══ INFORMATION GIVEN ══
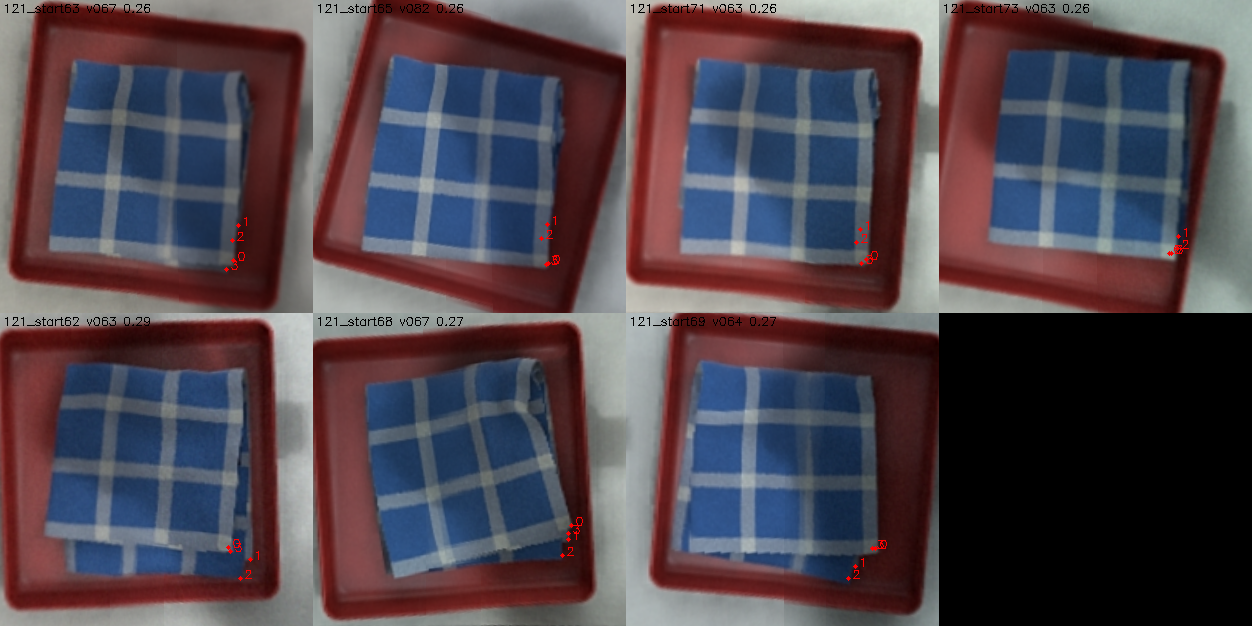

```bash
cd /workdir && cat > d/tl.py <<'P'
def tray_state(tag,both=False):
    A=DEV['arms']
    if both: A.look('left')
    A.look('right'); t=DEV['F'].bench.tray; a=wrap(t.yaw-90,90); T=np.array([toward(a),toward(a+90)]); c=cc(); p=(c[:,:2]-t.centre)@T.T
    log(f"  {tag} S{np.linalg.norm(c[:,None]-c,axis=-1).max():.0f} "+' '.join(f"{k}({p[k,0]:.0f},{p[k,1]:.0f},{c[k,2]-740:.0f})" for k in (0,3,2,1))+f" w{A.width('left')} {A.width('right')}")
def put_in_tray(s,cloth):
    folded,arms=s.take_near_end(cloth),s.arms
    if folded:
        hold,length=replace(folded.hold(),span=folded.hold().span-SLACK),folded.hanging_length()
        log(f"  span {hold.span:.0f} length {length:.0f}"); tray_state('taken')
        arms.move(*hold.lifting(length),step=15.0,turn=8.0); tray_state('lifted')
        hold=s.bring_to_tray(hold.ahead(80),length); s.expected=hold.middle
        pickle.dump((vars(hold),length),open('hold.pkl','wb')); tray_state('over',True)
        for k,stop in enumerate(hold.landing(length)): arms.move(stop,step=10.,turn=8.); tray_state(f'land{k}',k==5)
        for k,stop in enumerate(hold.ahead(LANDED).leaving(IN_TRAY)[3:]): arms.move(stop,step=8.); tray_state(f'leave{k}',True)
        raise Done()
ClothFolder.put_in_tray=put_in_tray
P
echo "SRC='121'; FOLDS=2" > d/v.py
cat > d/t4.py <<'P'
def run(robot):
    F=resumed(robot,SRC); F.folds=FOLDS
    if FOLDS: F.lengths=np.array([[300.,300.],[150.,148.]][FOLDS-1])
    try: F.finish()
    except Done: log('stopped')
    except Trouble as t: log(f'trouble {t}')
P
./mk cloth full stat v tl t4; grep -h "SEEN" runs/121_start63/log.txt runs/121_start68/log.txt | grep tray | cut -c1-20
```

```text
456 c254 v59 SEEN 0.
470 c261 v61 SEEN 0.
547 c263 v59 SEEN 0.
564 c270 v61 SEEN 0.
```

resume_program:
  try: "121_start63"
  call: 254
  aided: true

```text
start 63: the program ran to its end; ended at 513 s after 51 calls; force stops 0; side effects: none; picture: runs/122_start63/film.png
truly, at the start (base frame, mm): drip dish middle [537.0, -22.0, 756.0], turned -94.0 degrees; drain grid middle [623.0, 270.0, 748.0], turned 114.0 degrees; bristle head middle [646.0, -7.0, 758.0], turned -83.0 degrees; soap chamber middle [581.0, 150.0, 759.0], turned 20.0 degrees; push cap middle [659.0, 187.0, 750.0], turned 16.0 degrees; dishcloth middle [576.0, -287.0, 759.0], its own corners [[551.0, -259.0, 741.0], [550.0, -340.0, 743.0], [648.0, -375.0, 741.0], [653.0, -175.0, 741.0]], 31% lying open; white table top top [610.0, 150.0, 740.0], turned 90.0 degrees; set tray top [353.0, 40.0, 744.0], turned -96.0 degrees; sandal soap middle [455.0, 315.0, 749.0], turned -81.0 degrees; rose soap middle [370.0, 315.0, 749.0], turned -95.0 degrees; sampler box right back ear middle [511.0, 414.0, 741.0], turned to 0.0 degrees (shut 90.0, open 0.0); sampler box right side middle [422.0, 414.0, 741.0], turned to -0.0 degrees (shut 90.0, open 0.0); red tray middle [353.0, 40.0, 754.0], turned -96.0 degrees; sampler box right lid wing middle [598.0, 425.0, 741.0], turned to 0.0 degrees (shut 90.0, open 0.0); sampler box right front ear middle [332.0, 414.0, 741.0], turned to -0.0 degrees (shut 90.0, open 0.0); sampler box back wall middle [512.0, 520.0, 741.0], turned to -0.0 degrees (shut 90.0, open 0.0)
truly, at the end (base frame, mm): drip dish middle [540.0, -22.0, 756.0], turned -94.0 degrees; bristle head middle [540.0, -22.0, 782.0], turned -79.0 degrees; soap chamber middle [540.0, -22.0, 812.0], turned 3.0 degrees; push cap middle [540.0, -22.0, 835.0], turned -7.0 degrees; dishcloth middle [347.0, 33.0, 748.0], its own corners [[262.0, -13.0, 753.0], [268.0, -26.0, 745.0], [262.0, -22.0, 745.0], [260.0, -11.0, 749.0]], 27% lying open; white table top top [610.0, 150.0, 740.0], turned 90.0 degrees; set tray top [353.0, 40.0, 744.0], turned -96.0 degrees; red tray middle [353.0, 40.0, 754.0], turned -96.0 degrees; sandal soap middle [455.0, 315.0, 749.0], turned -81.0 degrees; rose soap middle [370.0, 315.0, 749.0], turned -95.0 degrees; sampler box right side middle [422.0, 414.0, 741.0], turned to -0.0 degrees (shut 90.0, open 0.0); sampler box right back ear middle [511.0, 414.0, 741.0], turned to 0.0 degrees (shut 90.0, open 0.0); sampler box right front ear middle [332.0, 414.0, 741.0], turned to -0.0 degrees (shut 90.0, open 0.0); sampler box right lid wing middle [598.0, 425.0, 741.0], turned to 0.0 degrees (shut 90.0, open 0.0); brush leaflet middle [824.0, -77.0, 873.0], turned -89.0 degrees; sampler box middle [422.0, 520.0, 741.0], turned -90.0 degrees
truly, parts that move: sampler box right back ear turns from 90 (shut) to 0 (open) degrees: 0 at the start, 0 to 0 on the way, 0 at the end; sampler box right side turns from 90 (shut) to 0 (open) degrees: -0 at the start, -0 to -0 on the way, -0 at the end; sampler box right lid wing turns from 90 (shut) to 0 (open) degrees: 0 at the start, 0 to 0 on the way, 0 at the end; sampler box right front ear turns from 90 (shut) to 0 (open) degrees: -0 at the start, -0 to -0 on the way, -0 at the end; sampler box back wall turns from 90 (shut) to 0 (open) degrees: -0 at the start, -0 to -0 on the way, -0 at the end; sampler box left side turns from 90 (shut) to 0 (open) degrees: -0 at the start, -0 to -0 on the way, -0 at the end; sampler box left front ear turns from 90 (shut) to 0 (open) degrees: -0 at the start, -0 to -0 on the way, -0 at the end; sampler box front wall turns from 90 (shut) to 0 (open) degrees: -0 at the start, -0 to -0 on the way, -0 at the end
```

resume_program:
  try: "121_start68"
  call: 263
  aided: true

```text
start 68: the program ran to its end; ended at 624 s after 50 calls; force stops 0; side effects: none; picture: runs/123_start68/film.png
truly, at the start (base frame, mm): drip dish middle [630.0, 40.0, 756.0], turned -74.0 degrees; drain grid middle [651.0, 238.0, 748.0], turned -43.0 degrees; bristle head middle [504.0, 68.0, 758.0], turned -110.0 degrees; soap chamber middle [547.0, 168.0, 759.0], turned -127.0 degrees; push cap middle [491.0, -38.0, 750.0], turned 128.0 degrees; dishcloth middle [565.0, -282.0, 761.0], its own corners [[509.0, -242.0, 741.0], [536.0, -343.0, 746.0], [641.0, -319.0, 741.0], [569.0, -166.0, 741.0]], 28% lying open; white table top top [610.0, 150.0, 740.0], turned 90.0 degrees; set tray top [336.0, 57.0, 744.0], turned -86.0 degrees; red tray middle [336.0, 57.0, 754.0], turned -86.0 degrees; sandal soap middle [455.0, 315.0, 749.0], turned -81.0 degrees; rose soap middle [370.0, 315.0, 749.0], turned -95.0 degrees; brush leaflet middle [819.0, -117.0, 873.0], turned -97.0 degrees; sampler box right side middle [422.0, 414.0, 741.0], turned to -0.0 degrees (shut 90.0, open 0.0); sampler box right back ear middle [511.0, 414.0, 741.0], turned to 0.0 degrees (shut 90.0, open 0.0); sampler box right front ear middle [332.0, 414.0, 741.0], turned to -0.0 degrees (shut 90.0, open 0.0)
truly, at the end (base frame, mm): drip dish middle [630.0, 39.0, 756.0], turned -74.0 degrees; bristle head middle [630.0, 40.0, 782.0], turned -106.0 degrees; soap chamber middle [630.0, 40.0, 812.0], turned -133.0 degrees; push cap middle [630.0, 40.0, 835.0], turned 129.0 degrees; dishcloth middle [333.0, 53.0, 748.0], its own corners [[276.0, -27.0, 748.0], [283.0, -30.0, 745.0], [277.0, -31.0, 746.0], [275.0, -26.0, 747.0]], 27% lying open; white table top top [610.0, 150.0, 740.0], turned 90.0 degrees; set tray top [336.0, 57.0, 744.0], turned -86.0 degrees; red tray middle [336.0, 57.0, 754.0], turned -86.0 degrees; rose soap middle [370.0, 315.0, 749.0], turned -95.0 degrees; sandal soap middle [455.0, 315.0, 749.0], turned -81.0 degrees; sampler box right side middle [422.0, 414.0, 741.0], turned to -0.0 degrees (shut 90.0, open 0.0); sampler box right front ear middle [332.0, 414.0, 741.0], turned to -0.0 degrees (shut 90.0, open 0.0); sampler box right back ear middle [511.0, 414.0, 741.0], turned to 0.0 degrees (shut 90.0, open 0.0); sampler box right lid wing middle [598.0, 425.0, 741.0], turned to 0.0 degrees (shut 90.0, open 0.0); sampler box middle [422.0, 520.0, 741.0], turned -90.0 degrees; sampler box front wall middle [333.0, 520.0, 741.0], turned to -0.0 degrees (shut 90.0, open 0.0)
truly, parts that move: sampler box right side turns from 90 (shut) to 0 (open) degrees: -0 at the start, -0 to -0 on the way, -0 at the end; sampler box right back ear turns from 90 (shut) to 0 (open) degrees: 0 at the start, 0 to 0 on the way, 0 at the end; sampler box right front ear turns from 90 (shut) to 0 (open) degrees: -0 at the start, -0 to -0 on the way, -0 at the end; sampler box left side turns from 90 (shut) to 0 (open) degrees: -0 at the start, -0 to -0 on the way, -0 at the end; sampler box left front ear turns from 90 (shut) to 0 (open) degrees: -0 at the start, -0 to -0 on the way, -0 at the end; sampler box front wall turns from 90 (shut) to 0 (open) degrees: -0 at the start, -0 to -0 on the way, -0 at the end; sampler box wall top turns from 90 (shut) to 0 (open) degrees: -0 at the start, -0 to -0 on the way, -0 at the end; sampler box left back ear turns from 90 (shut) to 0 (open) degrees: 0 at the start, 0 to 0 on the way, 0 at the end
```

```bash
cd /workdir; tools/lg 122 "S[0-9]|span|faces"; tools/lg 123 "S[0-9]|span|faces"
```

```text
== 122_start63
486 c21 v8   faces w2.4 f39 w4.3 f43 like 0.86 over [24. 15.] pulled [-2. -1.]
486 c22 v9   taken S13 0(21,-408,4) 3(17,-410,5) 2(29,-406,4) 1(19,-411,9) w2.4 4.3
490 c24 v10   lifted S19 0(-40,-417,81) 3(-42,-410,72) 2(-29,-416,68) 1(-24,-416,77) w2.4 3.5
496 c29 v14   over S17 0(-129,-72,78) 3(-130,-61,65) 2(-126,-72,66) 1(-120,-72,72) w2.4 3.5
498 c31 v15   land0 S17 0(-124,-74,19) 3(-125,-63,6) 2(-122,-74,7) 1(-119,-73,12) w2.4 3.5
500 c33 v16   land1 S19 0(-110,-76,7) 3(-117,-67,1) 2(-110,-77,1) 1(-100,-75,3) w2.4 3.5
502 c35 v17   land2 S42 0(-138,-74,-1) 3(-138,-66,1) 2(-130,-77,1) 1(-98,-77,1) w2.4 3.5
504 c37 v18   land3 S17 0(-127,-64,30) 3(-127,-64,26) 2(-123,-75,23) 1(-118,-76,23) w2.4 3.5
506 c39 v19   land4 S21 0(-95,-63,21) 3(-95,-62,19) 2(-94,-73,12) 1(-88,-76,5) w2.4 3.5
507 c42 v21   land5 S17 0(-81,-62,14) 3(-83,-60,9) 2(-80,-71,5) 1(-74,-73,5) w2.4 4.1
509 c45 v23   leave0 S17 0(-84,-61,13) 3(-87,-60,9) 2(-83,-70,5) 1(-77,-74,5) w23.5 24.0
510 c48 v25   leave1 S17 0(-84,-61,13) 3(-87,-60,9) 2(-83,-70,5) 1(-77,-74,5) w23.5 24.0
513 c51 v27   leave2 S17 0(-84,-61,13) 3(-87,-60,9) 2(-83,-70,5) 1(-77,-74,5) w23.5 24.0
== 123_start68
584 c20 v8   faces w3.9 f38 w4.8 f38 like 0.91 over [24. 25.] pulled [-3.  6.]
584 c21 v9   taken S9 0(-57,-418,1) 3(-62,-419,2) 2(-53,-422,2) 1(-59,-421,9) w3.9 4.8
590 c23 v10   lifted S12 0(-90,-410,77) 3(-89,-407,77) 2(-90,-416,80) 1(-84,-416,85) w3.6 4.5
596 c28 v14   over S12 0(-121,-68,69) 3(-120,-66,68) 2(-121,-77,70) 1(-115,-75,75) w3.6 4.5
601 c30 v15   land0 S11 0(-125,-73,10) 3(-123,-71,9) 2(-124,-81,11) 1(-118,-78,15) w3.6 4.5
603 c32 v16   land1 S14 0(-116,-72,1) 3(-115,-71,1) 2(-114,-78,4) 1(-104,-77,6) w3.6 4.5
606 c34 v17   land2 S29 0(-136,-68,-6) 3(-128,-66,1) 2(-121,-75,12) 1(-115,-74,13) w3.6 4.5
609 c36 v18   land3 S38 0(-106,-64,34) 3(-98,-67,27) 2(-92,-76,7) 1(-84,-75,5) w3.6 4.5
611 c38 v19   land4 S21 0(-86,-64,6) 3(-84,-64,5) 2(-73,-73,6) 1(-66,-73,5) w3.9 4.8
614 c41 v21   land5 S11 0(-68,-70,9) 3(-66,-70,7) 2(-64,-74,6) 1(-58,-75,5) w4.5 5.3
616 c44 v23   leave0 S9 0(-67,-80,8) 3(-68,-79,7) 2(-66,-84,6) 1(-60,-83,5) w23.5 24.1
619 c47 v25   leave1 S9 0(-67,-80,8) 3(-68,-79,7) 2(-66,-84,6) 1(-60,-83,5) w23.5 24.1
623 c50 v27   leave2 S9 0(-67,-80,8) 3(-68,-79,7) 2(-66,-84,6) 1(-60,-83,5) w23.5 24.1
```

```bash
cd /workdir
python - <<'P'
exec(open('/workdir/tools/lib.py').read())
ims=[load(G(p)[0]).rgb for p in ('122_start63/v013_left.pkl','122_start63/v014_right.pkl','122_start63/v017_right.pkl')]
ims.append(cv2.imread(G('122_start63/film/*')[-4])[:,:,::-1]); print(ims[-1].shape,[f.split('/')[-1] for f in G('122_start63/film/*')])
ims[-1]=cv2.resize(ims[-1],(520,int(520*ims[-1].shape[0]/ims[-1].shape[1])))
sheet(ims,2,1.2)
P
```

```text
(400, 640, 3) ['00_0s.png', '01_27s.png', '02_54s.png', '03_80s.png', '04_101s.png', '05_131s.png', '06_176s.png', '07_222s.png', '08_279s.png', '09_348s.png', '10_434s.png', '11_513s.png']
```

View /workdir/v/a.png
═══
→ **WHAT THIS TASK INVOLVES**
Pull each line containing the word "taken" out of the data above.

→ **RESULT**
        log(f"  span {hold.span:.0f} length {length:.0f}"); tray_state('taken')
486 c22 v9   taken S13 0(21,-408,4) 3(17,-410,5) 2(29,-406,4) 1(19,-411,9) w2.4 4.3
584 c21 v9   taken S9 0(-57,-418,1) 3(-62,-419,2) 2(-53,-422,2) 1(-59,-421,9) w3.9 4.8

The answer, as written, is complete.